Israël-Palestine. Une attaque par les colons du village palestinien de Mufagara. Une illustration des pratiques de colonisation

Par Yuval Abraham et Basil al-Adraa

«Tout d’un coup, j’ai entendu des éclats de verre brisé, puis tous les enfants qui criaient depuis l’autre pièce. J’ai couru jusque-là. La tête de Muhammad était blessée, il saignait allongé sur le sol. Il a trois ans. Et les colons étaient toujours dehors, tous les enfants étaient autour de [Muhammad], pleurant comme je ne les avais jamais vus pleurer.»

C’est ainsi que Mariam Hamamdah, 30 ans, a décrit l’assaut coordonné de mardi 28 septembre par des dizaines de colons israéliens contre le village de Mufagara, dans le sud des collines d’Hébron, le dernier jour de la fête juive de Simhat Torah. Muhammad, son neveu, a été touché à la tête par une pierre lancée par les colons. Il a été hospitalisé au centre médical Soroka de Be’er Sheva avec une fracture du crâne et une hémorragie interne au cerveau.

L’attaque du village a commencé à 13 heures, après qu’un groupe de colons masqués a attaqué un berger palestinien. Ils ont égorgé trois de ses moutons, après quoi le berger s’est enfui avec deux enfants qui l’accompagnaient, dont son fils. Peu après, plusieurs dizaines d’autres colons masqués sont arrivés, armés d’armes de poing, de pierres, de gourdins et de bâtons.
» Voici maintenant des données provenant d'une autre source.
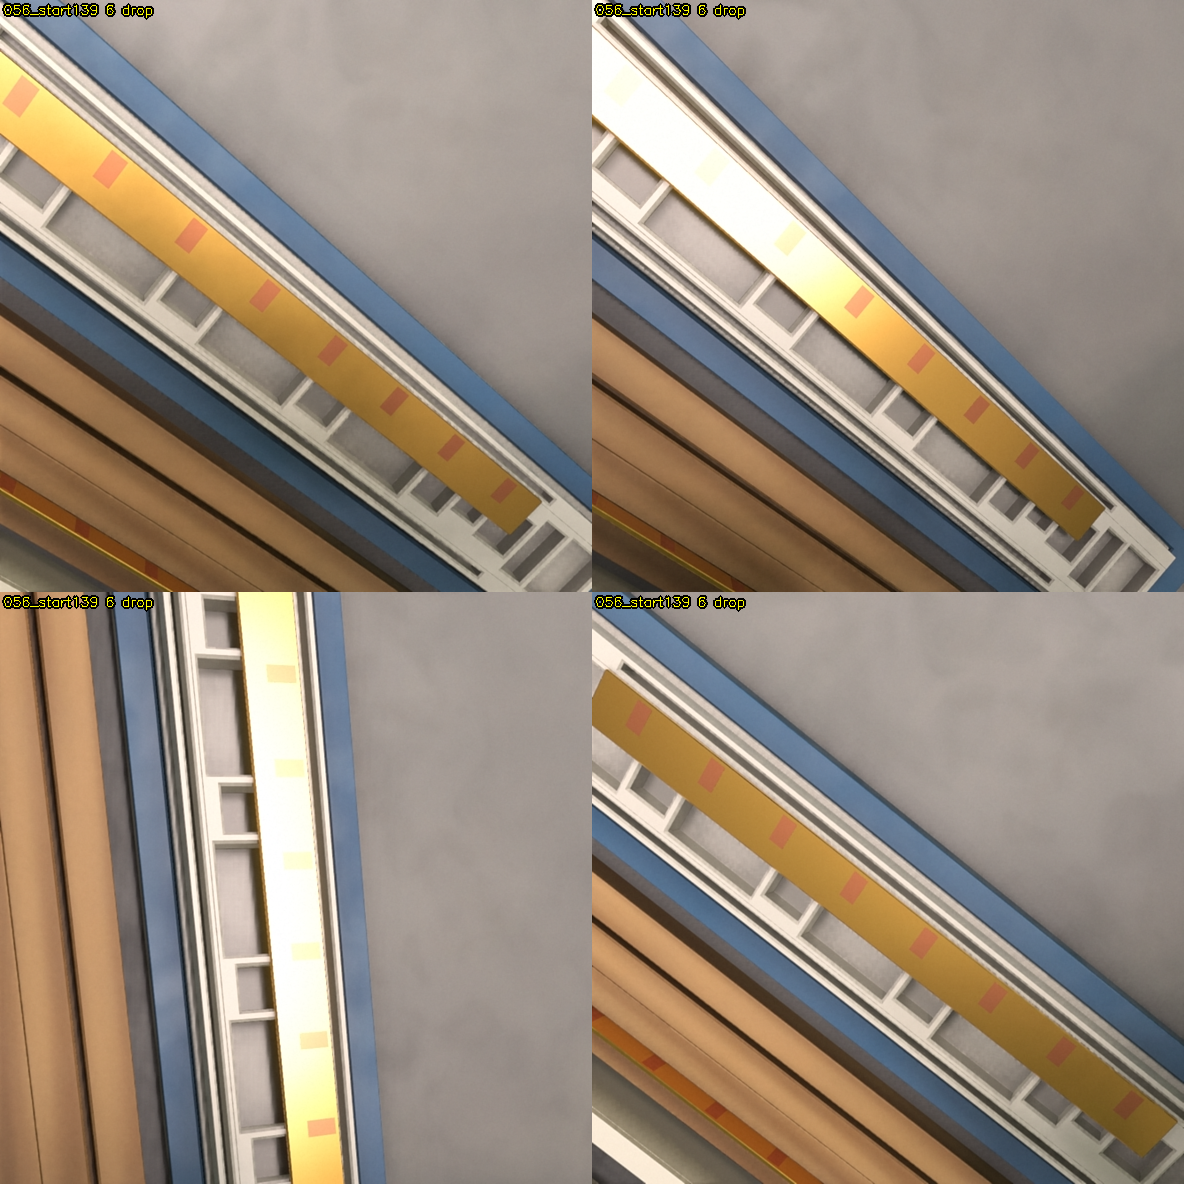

Au moins 60 Israéliens ont participé à l’attaque de Mufagara, qui avait déjà été la cible de la violence des colons, mais jamais de cette façon.

Mufagara est l’un des dizaines de villages palestiniens non reconnus de la région de Masafer Yatta, en Cisjordanie occupée. Bien que le village existe depuis des générations, les autorités israéliennes n’accordent pas de permis de construire à ses habitants. Des représentants de l’administration civile – le bras du gouvernement militaire israélien qui dirige les territoires occupés – arrivent régulièrement ici pour démolir des maisons et d’autres structures.

Selon les habitants de Mufagara, les colons ont commencé par jeter des pierres sur leur village, puis sont passés de maison en maison en coupant les conduites d’eau avec des couteaux et des machettes. De nombreux habitants ont fui vers la vallée voisine pour se mettre en sécurité. Quelques-uns des assaillants masqués sont même entrés dans les maisons et ont fait des dégâts à l’intérieur. D’autres ont retourné des véhicules appartenant aux résidents et ont essayé de les faire basculer dans la vallée voisine. Un colon a ouvert le feu sur un Palestinien qui lui jetait des pierres depuis l’intérieur de sa maison, mais ce dernier n’a pas été blessé.

Des soldats israéliens étaient présents lors de l’attaque, mais au lieu de mettre fin à la violence, ils se sont contentés de rester derrière les colons masqués. Les soldats ont également tiré de grandes quantités de gaz lacrymogènes et de balles en caoutchouc sur les Palestiniens qui se défendaient de l’attaque avec des pierres. La coopération entre colons et soldats n’a rien de nouveau en Cisjordanie, mais ces derniers mois, elle a eu des répercussions mortelles pour les Palestiniens.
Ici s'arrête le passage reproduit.